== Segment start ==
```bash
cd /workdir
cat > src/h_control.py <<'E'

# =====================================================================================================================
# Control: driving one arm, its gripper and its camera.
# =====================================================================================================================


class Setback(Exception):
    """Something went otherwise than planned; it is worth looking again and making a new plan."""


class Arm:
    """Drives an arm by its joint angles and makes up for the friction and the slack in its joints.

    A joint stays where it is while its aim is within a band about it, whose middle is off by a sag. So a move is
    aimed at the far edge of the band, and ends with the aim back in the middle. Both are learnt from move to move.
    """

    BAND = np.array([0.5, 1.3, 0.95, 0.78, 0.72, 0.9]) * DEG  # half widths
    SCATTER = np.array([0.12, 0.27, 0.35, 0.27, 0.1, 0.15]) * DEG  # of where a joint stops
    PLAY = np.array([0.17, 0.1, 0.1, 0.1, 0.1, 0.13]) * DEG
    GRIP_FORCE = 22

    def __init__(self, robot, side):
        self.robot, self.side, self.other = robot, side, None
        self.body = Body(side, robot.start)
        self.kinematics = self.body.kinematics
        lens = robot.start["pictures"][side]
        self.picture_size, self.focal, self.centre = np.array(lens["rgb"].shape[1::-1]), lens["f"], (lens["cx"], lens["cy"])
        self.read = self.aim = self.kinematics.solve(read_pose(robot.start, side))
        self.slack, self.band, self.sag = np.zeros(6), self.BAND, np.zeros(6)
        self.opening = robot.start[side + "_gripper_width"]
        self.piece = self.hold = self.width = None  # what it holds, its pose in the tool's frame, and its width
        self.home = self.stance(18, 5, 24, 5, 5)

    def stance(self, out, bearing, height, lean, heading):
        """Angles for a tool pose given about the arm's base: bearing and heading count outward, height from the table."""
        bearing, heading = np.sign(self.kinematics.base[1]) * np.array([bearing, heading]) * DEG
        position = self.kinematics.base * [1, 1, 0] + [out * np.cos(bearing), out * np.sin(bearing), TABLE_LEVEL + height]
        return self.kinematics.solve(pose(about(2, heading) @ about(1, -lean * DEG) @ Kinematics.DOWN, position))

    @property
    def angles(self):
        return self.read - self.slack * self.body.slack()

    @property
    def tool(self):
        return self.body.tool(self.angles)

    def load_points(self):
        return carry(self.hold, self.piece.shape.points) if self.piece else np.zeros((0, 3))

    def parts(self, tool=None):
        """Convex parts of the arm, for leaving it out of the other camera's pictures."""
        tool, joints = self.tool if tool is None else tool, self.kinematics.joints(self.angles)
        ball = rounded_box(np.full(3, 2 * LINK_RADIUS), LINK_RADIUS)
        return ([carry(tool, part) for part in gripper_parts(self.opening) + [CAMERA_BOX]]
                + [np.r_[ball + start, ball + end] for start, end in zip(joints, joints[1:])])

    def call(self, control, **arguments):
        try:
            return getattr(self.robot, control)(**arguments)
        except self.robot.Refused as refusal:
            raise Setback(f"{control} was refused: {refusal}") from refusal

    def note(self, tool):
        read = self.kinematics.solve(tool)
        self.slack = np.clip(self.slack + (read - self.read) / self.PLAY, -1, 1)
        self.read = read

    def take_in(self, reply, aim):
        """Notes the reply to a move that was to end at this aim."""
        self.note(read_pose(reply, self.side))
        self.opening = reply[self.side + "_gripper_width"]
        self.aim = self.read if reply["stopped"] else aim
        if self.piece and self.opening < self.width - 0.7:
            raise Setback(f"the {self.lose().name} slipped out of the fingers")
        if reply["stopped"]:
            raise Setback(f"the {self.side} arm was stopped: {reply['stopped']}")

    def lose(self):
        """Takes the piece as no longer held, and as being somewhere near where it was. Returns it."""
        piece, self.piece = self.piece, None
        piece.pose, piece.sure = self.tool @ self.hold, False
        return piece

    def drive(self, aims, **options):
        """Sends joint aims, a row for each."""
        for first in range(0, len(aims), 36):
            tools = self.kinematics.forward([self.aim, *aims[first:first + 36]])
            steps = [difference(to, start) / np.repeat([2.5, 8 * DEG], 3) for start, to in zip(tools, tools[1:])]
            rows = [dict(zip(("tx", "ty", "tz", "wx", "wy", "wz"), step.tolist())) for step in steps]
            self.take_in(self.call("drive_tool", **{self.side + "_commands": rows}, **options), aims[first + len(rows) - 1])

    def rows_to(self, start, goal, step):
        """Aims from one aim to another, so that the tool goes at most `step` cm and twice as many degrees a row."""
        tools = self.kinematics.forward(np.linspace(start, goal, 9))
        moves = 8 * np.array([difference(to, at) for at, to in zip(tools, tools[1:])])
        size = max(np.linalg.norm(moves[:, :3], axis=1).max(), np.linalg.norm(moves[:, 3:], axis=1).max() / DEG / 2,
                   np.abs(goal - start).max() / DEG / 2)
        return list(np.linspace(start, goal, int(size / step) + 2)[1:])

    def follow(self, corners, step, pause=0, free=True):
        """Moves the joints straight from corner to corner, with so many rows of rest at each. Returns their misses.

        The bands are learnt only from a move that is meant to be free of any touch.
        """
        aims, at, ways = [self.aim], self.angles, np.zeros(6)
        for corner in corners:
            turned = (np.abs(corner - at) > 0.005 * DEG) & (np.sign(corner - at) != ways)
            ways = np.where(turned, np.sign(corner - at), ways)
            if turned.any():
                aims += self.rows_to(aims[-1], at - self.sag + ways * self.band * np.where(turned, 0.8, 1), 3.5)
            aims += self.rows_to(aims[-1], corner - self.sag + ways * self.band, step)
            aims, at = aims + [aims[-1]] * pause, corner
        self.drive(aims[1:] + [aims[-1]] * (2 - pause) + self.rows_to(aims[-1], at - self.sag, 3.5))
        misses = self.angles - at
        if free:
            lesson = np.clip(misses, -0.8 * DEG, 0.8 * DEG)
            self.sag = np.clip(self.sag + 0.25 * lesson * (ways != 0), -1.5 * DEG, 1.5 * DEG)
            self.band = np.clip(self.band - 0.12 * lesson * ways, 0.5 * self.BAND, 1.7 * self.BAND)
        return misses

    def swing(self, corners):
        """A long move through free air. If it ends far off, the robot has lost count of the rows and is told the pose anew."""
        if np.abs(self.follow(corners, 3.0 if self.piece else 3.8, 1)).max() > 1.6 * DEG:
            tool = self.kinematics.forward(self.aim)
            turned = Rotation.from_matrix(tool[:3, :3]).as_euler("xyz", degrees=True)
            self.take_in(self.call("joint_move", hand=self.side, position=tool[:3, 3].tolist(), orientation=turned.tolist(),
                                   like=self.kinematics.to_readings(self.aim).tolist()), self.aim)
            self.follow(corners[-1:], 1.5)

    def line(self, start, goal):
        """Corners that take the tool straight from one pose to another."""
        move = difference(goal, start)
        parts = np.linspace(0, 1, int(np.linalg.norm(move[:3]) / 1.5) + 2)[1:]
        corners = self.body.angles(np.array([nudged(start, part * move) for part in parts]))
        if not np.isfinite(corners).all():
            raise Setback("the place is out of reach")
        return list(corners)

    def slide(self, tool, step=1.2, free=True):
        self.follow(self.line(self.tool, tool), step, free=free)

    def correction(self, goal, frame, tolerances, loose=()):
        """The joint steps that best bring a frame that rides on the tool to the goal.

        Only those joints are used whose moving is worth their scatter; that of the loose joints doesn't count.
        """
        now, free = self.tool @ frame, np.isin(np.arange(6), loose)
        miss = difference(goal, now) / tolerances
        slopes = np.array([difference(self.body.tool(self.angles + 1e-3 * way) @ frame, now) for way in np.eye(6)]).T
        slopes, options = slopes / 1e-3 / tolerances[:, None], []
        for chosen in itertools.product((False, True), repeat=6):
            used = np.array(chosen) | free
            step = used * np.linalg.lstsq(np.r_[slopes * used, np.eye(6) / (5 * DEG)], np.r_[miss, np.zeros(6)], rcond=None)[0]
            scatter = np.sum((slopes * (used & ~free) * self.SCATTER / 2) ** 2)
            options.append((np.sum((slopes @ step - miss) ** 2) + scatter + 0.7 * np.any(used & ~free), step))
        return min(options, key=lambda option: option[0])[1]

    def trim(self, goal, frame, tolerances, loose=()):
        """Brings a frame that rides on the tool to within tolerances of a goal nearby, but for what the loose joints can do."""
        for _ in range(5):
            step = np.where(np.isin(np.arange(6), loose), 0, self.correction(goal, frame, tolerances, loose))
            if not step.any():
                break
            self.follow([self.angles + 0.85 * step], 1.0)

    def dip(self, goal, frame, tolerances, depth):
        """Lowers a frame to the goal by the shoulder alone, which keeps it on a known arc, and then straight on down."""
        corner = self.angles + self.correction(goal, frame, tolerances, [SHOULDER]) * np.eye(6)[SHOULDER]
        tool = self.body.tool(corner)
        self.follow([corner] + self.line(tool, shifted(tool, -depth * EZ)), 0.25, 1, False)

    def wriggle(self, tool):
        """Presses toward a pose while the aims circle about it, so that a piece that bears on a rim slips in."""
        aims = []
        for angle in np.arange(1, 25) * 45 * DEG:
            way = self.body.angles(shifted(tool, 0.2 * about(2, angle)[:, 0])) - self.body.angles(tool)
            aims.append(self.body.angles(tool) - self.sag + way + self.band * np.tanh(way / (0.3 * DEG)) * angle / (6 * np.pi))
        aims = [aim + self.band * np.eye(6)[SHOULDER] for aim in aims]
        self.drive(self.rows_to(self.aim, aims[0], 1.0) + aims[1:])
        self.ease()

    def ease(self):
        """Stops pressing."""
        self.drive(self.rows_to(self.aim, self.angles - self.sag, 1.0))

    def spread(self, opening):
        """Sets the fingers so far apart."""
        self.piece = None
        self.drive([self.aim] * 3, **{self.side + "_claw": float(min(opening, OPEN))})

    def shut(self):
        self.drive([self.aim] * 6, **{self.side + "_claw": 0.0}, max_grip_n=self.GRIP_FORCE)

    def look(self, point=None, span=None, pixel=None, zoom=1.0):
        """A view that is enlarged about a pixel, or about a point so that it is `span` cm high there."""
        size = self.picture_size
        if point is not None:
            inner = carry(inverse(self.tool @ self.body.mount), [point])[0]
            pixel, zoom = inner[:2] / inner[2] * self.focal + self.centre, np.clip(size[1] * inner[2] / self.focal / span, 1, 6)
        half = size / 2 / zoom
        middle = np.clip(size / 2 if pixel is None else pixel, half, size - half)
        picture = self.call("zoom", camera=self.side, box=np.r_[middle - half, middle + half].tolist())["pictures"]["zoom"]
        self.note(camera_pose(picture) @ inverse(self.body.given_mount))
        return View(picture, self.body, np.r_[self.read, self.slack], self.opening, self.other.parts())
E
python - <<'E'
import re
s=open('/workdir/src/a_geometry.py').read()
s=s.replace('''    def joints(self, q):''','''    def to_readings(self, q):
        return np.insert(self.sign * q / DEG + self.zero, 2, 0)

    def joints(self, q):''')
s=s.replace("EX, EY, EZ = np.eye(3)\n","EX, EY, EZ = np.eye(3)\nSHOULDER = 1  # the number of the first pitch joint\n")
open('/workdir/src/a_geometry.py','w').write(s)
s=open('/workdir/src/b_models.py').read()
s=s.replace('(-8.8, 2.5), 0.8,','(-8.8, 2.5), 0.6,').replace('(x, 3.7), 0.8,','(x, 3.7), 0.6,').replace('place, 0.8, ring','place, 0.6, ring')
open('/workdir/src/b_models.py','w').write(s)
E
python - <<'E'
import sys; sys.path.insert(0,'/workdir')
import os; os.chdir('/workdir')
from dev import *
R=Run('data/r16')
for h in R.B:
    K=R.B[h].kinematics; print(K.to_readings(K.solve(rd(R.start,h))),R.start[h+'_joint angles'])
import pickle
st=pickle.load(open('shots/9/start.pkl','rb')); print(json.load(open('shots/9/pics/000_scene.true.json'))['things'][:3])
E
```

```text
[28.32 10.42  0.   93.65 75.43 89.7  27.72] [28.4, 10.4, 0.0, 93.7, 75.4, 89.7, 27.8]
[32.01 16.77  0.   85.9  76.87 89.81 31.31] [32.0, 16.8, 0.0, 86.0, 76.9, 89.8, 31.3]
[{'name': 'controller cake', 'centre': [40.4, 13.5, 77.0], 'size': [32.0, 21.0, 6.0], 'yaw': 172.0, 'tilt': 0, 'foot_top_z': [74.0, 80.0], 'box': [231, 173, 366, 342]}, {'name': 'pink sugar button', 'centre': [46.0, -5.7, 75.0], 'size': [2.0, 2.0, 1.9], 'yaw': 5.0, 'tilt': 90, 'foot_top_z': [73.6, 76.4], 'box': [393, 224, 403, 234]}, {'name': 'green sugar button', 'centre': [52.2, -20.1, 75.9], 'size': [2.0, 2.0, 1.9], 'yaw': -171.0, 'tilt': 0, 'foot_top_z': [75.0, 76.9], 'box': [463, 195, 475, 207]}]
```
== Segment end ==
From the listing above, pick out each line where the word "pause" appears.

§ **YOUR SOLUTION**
    def follow(self, corners, step, pause=0, free=True):
            aims, at = aims + [aims[-1]] * pause, corner
        self.drive(aims[1:] + [aims[-1]] * (2 - pause) + self.rows_to(aims[-1], at - self.sag, 3.5))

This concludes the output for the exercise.